Characteristics of a vacuum furnace are:

- Uniform temperatures in the range. 800-3000 C
- Commercially available vacuum pumping systems can reach vacuum levels as low as 1e-11 Torr
- Temperature can be controlled within a heated zone, typically surrounded by heat shielding or insulation.
- Low contamination of the product by carbon, oxygen and other gases.
- Vacuum pumping systems remove low temperature by-products from the process materials during heating, resulting in a higher purity end product.
- Quick cooling (quenching) of product can be used to shorten process cycle times.
- The process can be computer controlled to ensure repeatability.

Heating metals to high temperatures in open to atmosphere normally causes rapid oxidation, which is undesirable. A vacuum furnace removes the oxygen and prevents this from happening.

An inert gas, such as Argon, is often used to quickly cool the treated metals back to non-metallurgical levels (below 400 F) after the desired process in the furnace. This inert gas can be pressurized to two times atmosphere or more, then circulated through the hot zone area to pick up heat before passing through a heat exchanger to remove heat. This process continues until the desired temperature is reached.

==Common uses==

Vacuum furnaces are used in a wide range of applications in both production industries and research laboratories. For example, a low-temperature vacuum oven can be used for drying biomass much more efficiently than drying alone. Similarly, microwave-vacuum drying has shown potential for drying foods like cranberries.

At temperatures below 1200 °C, a vacuum furnace is commonly used for the heat treatment of steel alloys. Many general heat treating applications involve the hardening and tempering of a steel part to make it strong and tough through service. Hardening involves heating the steel to a predetermined temperature, then cooling it rapidly in water, oil or suitable medium.

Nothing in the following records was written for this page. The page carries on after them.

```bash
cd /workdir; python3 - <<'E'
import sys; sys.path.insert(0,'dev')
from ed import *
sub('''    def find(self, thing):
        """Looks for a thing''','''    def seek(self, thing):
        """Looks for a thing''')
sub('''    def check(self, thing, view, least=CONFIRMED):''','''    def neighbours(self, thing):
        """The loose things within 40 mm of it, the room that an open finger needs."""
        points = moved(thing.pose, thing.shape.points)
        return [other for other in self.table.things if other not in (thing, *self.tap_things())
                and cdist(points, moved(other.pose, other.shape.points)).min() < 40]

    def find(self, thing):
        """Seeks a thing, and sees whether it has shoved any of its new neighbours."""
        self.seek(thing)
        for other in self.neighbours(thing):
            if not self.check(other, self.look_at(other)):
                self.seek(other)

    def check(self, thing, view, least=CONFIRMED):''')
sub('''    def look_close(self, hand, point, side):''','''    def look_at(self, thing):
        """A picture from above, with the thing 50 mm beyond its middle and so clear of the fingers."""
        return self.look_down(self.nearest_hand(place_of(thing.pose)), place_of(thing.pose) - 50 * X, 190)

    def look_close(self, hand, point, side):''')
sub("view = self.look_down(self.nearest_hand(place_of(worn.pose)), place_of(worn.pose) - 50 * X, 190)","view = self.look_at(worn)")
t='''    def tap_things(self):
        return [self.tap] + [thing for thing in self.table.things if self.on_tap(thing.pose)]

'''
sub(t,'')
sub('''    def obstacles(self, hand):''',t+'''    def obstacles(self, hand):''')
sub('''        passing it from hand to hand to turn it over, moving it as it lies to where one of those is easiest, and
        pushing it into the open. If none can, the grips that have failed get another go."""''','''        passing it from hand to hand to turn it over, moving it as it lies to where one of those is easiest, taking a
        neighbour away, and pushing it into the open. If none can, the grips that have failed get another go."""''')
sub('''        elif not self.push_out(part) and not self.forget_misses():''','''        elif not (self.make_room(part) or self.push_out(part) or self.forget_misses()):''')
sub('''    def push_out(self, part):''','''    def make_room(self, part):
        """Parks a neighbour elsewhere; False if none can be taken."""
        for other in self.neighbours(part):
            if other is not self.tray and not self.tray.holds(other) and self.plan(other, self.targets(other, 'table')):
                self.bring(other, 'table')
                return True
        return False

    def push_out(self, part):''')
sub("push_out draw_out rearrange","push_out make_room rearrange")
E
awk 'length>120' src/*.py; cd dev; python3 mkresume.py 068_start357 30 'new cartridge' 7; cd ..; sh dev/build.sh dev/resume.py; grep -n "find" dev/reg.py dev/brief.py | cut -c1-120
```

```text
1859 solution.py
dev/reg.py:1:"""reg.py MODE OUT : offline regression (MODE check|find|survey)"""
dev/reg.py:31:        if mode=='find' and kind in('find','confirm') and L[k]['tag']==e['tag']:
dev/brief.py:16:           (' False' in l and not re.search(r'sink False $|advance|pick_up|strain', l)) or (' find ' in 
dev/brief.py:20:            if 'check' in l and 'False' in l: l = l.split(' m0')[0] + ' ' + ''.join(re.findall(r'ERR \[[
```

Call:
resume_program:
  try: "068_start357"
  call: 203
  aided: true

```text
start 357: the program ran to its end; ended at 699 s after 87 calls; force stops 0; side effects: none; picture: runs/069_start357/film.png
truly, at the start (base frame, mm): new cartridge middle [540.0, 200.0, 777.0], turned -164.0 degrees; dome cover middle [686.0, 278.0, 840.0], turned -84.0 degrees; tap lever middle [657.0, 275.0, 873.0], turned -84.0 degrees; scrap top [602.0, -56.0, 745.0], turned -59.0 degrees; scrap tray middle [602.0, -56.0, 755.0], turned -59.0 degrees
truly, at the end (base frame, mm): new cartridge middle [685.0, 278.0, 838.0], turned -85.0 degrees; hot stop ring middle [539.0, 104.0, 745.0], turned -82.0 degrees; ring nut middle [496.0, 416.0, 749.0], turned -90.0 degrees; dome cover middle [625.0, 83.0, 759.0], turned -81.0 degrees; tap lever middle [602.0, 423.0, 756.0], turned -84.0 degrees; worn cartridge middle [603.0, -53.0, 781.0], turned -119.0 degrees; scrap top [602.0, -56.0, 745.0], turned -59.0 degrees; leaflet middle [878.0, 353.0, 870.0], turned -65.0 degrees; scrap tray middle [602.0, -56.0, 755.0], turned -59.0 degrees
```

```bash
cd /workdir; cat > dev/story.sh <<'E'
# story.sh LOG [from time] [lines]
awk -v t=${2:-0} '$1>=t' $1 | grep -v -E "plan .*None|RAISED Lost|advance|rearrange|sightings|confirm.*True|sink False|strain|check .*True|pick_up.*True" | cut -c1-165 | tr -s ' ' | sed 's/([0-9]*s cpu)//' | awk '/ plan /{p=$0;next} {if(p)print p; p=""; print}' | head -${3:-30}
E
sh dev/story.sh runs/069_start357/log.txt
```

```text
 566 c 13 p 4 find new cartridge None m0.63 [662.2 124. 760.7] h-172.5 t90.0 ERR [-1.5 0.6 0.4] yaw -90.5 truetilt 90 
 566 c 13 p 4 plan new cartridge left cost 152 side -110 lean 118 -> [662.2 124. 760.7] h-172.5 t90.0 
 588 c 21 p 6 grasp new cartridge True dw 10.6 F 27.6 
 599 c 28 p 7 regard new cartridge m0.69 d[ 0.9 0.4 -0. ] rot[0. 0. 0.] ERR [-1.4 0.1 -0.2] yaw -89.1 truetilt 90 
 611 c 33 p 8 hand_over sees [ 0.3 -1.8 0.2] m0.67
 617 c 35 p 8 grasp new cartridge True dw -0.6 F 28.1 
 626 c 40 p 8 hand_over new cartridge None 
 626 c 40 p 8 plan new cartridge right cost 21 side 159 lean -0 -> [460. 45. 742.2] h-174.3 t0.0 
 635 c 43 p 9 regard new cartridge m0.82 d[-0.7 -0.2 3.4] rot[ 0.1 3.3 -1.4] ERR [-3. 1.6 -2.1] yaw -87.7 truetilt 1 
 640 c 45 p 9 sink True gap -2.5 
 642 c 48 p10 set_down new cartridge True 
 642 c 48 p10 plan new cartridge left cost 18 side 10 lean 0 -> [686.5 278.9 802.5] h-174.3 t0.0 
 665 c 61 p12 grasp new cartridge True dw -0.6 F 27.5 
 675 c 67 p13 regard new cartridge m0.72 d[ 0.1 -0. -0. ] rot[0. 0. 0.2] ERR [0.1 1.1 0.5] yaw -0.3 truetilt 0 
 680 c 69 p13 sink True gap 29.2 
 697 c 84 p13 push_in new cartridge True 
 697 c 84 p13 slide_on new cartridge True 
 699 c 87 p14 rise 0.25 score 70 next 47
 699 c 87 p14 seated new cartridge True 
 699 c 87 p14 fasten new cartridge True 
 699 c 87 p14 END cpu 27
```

A further application for vacuum furnaces is Vacuum Carburizing also known as Low Pressure Carburizing or LPC. In this process, a gas (such as acetylene) is introduced as a partial pressure into the hot zone at temperatures typically between 1600 and 1950 F. The gas disassociates into its constituent elements (in this case carbon and hydrogen). The carbon is then diffused into the surface area of the part. This function is typically repeated, varying the duration of gas input and diffusion time. Once the workload is properly "cased", the metal is quenched using oil or high pressure gas (HPGQ). For HPGQ, nitrogen or, for faster quench helium, is commonly used. This process is also known as case hardening.

Another low temperature application of vacuum furnaces is debinding, a process for the removal of binders. Heat is applied under a vacuum in a sealed chamber, melting or vaporizing the binder from the aggregate. The binder is evacuated by the pumping system and collected or purged downstream. The material with a higher melting point is left behind in a purified state and can be further processed.

Vacuum furnaces capable of temperatures above 1200 °C are used in various industry sectors such as electronics, medical, crystal growth, energy and artificial gems. The processing of high temperature materials, both of metals and nonmetals, in a vacuum environment allows annealing, brazing, purification, sintering and other processes to take place in a controlled manner.